Vere ignored the question, walked past Wessex, marched out of the front door of the house, and did not stop until he was in the middle of the garden. And even then, it was only to pull out a cigarette and light it.
“I’m sorry,” said Freddie, who had followed him out. “I should have said something.”
Vere expelled a lungful of smoke. “What would you have said?”
“I was—I was thinking of telling you to be more careful.”
The irony. “Me, be more careful?”
Freddie stuck his hands into his coat pockets. “Last night I was out walking late—and I saw the two of you, just the two of you, going back into the house. And in the morning, I thought you might be having your nightmare again. But when I opened my door I saw her coming out of your room.”
Vere sucked hard on his cigarette. Christ.
“I thought at the time that surely there was an innocent explanation for everything—you know, that she’d heard your nightmare and come to check on you…”
Vere threw down his cigarette and crushed it under his heel.
Freddie sighed. He took the cigarette case and the matchbox out of Vere’s pocket, lit another fag, and handed it to Vere. Vere sighed and accepted Freddie’s offering. How could he be angry at Freddie?
“I’m sorry,” Freddie said again.
Vere shook his head. “It’s not your fault.”
Freddie, who usually refrained from tobacco, lit a cigarette for himself. They smoked in silence.
“Will you be all right?” Freddie asked, after they’d had two cigarettes apiece.
Vere stared up at the starry sky. “I’ll be fine.”
“Well,” Freddie said, hesitating, “I have seen the way you look at her. And since she does return your regard…I mean, you have been trying to find a wife for a while, haven’t you?”

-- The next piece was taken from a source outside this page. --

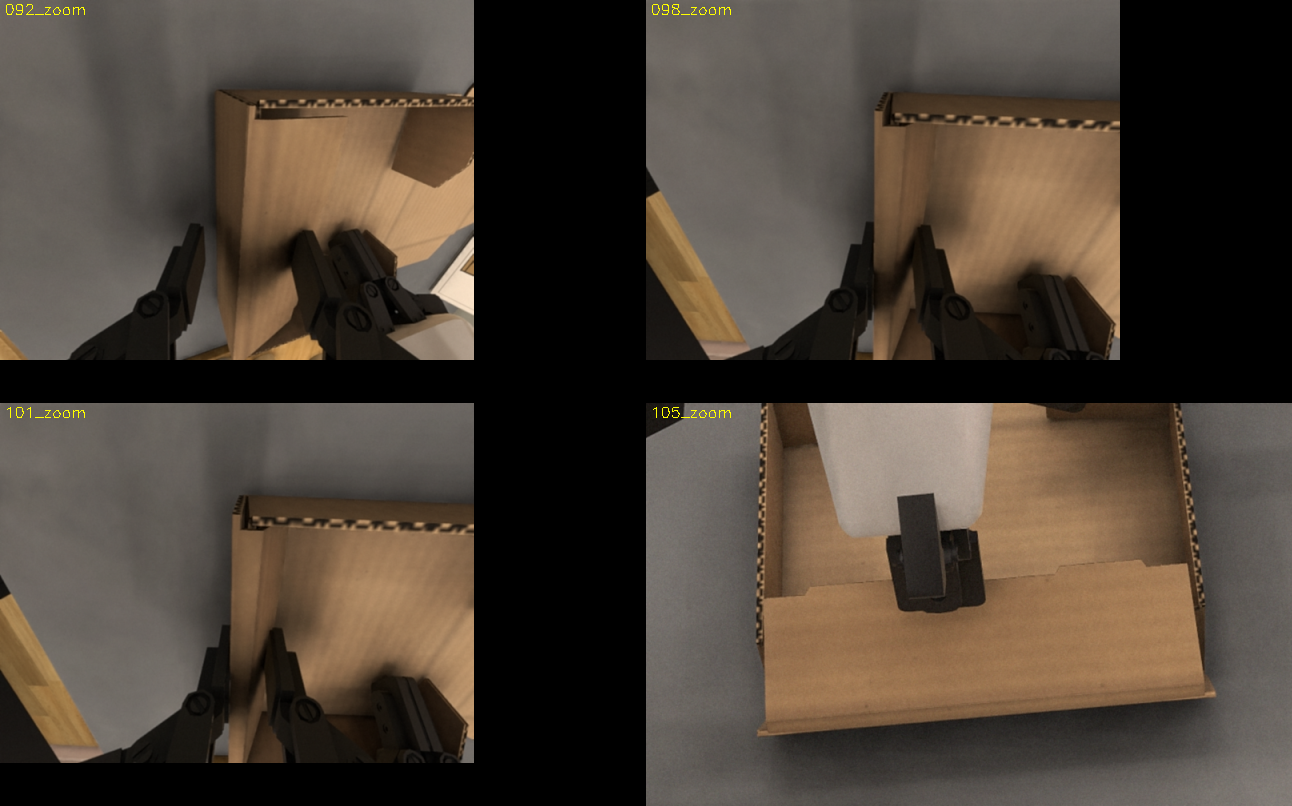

Had any man ever been so perfectly hoisted with his own petard? Next thing Vere knew, people would be genuinely delighted for him, that by hook or by crook he finally landed himself a wife. And once they’d had a look at her bosomy comeliness, he’d be the subject of a thousand congratulatory slaps on the back.
“She is very cheerful,” Freddie continued. “And she listens when you speak.”
When you speak, Vere wanted to retort.
He yanked off his necktie. “I think I’ll go for a walk now, if you don’t mind.”
As it turned out, one walk wasn’t enough. Lady Kingsley was waiting for him in his room, nodding off, when he returned at two o’clock in the morning. The conversation she desired necessitated another trip out of the house.
He thought she wanted to speak of the ramifications concerning the investigation at hand. But that was not at all the case.
“Just now she came to my room and begged me to help her,” said Lady Kingsley.
He glanced at her sharply.
“She said her uncle will kill her if he learns what happened. She wants to be gone from Highgate Court before he returns.”
“And you agreed to help her?”
“I know you are not one, but the world is full of awful men who do unspeakable things to women who depend on them. I have no reason not to believe her. And since you must marry her anyway, I told her I would arrange for a special license for the two of you and that we will leave at first light for London.”
“Is that all?” he asked coolly.
“She wants to bring her aunt along.”
“Well, then, the more the merrier.”
Lady Kingsley looked at him uncertainly, then placed a hand on his sleeve. “I don’t know whether to console you or to congratulate you. I know you didn’t quite have marriage in mind when you began your assignation, but if she gets you this carried away, marriage is not the most terrible outcome.”
He’d expected better from Lady Kingsley. He’d expected her to know that it was entirely out of character for him to be this carried away and therefore to harbor at least some suspicion of foul play on Miss Edgerton’s part.
Instead it was Freddie all over again, with the implication that Vere was largely, if not entirely, responsible.
“If you will excuse me,” he said. “I’m quite exhausted.”